Are there open source projects who are not prepared to receive this kind of contribution?

What are the funds used for? Hosting? Paying developers?

If it's for paying developers, then I imagine there could be political issues where some contributors are working for free, and some are paid. How do you apportion the funds?


There are different types of funding provided by Mozilla. We participated in the Secure Open Source (SOS) Fund and that was pretty straightforward. Mozilla pays a security firm to audit an open source codebase and then report their findings to the authors. There is little to argue over compensation-wise.
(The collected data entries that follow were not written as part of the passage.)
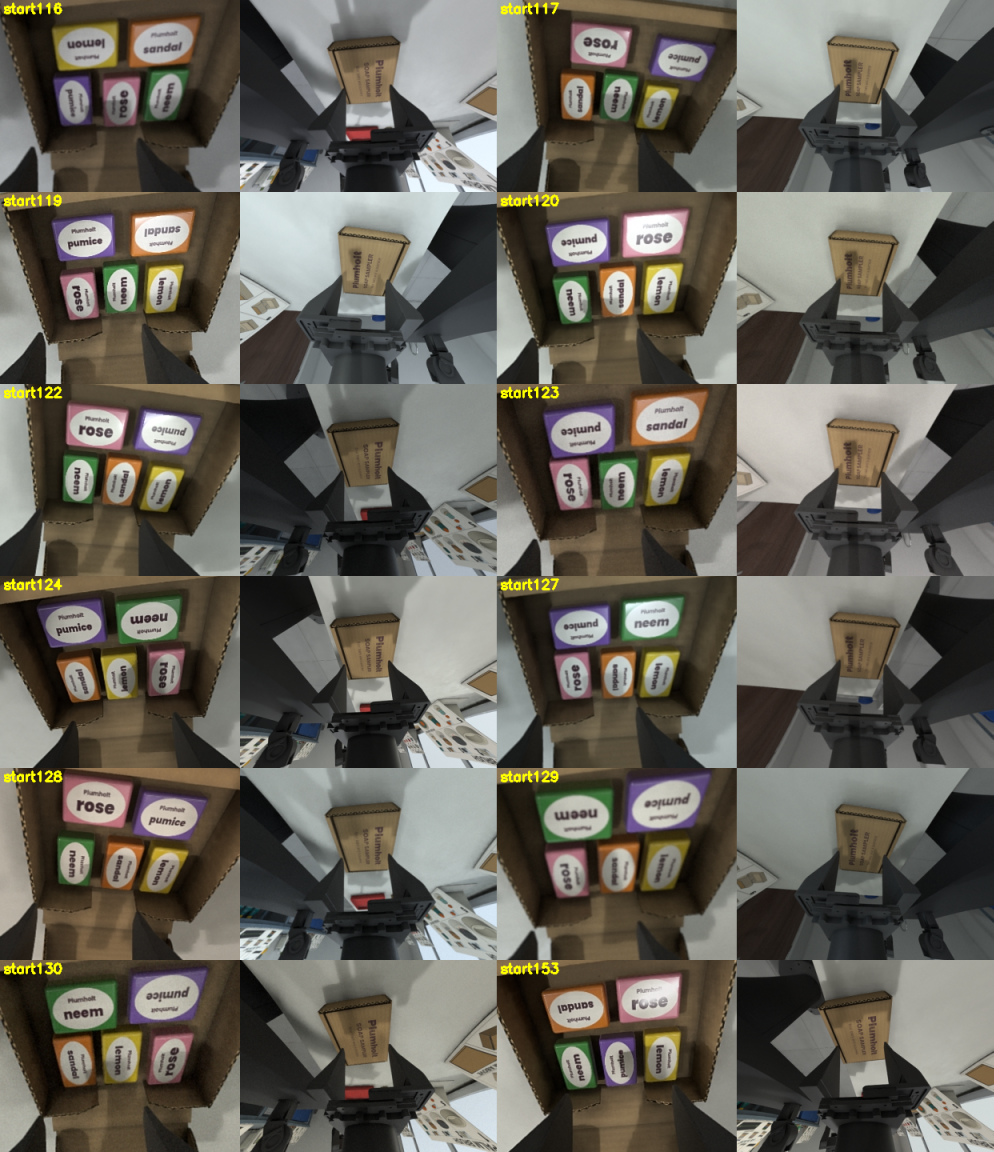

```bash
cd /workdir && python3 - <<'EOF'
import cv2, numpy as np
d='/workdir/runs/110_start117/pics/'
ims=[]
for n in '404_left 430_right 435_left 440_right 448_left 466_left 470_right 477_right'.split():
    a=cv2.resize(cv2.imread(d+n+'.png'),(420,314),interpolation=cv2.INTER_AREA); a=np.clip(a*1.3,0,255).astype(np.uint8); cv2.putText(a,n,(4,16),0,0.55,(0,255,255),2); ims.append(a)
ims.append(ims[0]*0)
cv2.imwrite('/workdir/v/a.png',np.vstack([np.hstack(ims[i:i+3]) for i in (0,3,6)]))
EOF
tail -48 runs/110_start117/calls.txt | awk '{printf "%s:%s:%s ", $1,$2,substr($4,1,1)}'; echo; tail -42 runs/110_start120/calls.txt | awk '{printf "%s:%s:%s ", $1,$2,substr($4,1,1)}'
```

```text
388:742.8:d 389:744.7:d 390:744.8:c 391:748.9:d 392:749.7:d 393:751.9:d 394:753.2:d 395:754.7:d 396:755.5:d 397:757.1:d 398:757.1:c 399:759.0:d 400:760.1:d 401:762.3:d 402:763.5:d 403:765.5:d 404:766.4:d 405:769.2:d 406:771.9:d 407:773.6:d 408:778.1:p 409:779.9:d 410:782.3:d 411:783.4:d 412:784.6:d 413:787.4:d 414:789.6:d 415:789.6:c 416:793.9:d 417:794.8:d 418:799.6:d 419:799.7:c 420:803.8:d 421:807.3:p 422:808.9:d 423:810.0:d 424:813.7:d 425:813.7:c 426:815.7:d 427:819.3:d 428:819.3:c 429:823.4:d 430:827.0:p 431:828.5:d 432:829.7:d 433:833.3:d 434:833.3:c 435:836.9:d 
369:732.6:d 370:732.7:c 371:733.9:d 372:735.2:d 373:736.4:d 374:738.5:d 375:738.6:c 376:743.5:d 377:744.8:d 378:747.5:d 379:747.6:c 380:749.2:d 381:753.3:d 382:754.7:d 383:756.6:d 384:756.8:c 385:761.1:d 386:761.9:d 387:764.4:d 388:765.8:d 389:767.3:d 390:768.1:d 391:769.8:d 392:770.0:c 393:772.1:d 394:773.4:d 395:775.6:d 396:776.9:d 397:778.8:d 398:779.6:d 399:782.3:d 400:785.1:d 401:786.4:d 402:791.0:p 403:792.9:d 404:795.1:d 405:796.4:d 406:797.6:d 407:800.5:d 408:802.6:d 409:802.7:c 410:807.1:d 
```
Mozilla plays a small but valuable role in shepherding fixes that assists any team unprepared to deal with such an audit report. I think having Mozilla broker the conversation helps with framing the report too: it communicates that the project is important enough to warrant such an interaction and that this was done to help, whereas I think that communication directly from a security firm is more typically viewed with suspicion or denial.

Hypothetically, the target of the assessment not being paid to fix the discovered issues could present a problem. I have never seen compensation to fix security bugs in practice. In some ways, it feels wrong since the compensation might go up based on the number or severity of bugs found, in essence a reward for insecure code. If you're maintaining a critically important project, security fixes seem like the cost of entry, not something that needs an extra push.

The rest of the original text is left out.